Patrice Lawrence, co-director of the UndocuBlack Network, blamed moderates’ hesitance on “not being clear on what the Senate is able to do and what the Senate is not able to do.” She maintained that Democrats have the authority to override the parliamentarian’s opinions.
Progressive Democrats have remained firm on demands that the bill be as expansive as possible, even if that involves overruling the parliamentarian. Rep. Lou Correa, D-Calif., one of three Latino Democrats threatening to vote against the bill if immigration provisions are not sufficiently broad, had little sympathy for moderates wary of taking a tough stance.
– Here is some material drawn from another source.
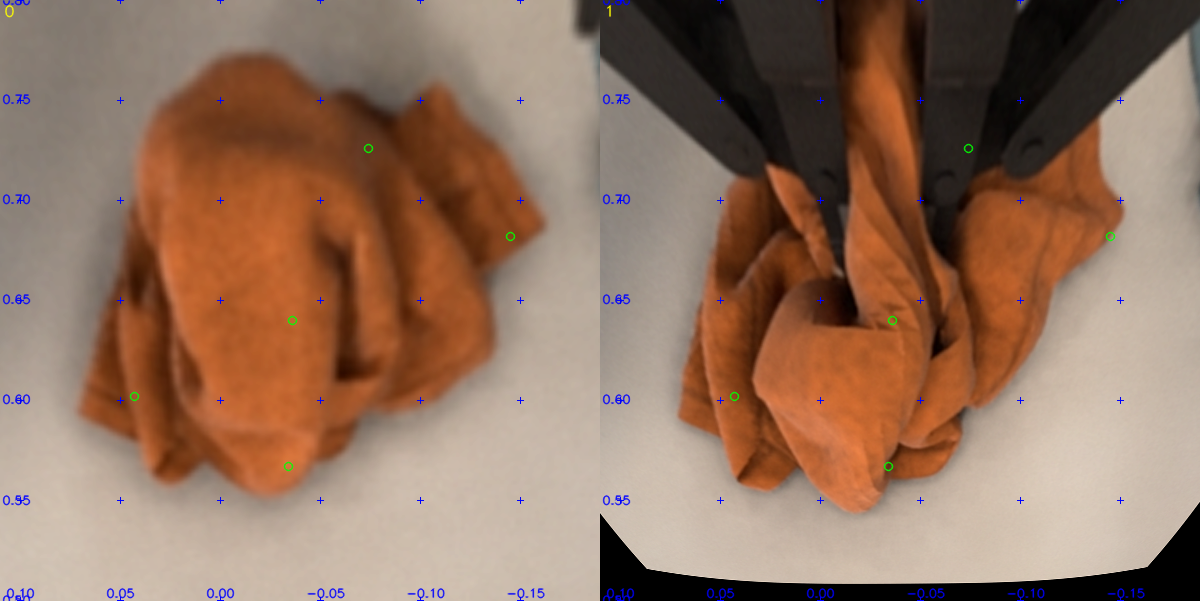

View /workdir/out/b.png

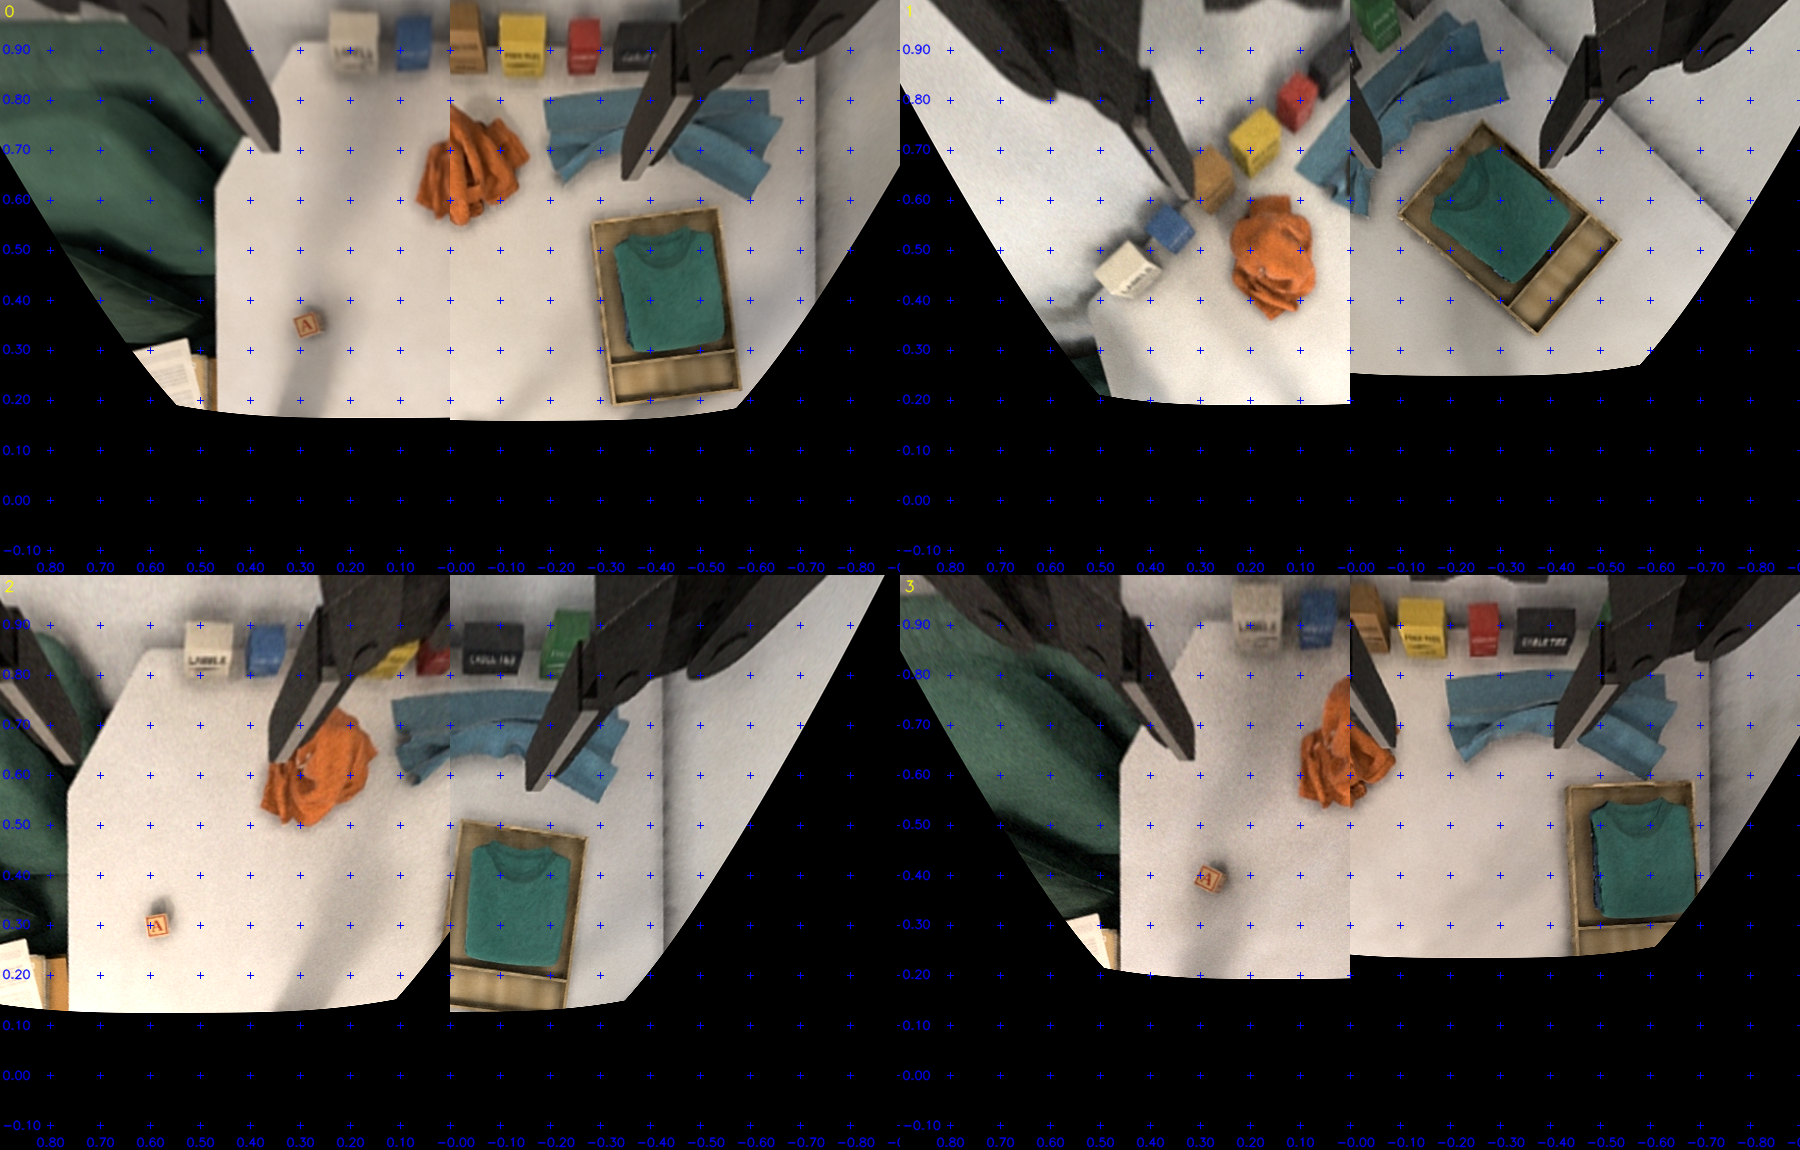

“It’s a fair issue, that this is a very difficult issue,” he said. “But we deal with difficult issues all the time — that’s why we get paid. I have been in tough situations, all of us have.”
Senate Majority Whip Richard J. Durbin, D-Ill., who has led his chamber’s effort to include immigration provisions in the reconciliation bill, acknowledged Tuesday that House lawmakers were working through some divisions between progressives and moderates.
He said he and Pelosi “went over the possibilities — and she’s got her hands full. I think she can do it. She’s masterful, but at this point, there’s some divisions within her caucus that she’s trying to work out.”
He also hinted similar divisions playing out in his own chamber.
“They have both liberals and moderates on the issue, and we have some of the same,” he said.
The stakes have never been higher for lawmakers and advocates who have spent years trying to overhaul the U.S. immigration system. The reconciliation bill could be the last big chance to provide relief to immigrants in years, particularly if Democrats lose their House and Senate majorities in next year’s midterms.
“We still think that’s an objective that is a very important one for our country,” House Majority Leader Steny H. Hoyer said Tuesday. “And if it is held to not be consistent with the reconciliation process then we’ll have to do it some other way because it needs to be done, we need to fix this immigration system.”
Laura Weiss, Lindsey McPherson, Paul Krawzak and Jennifer Shutt contributed to this report.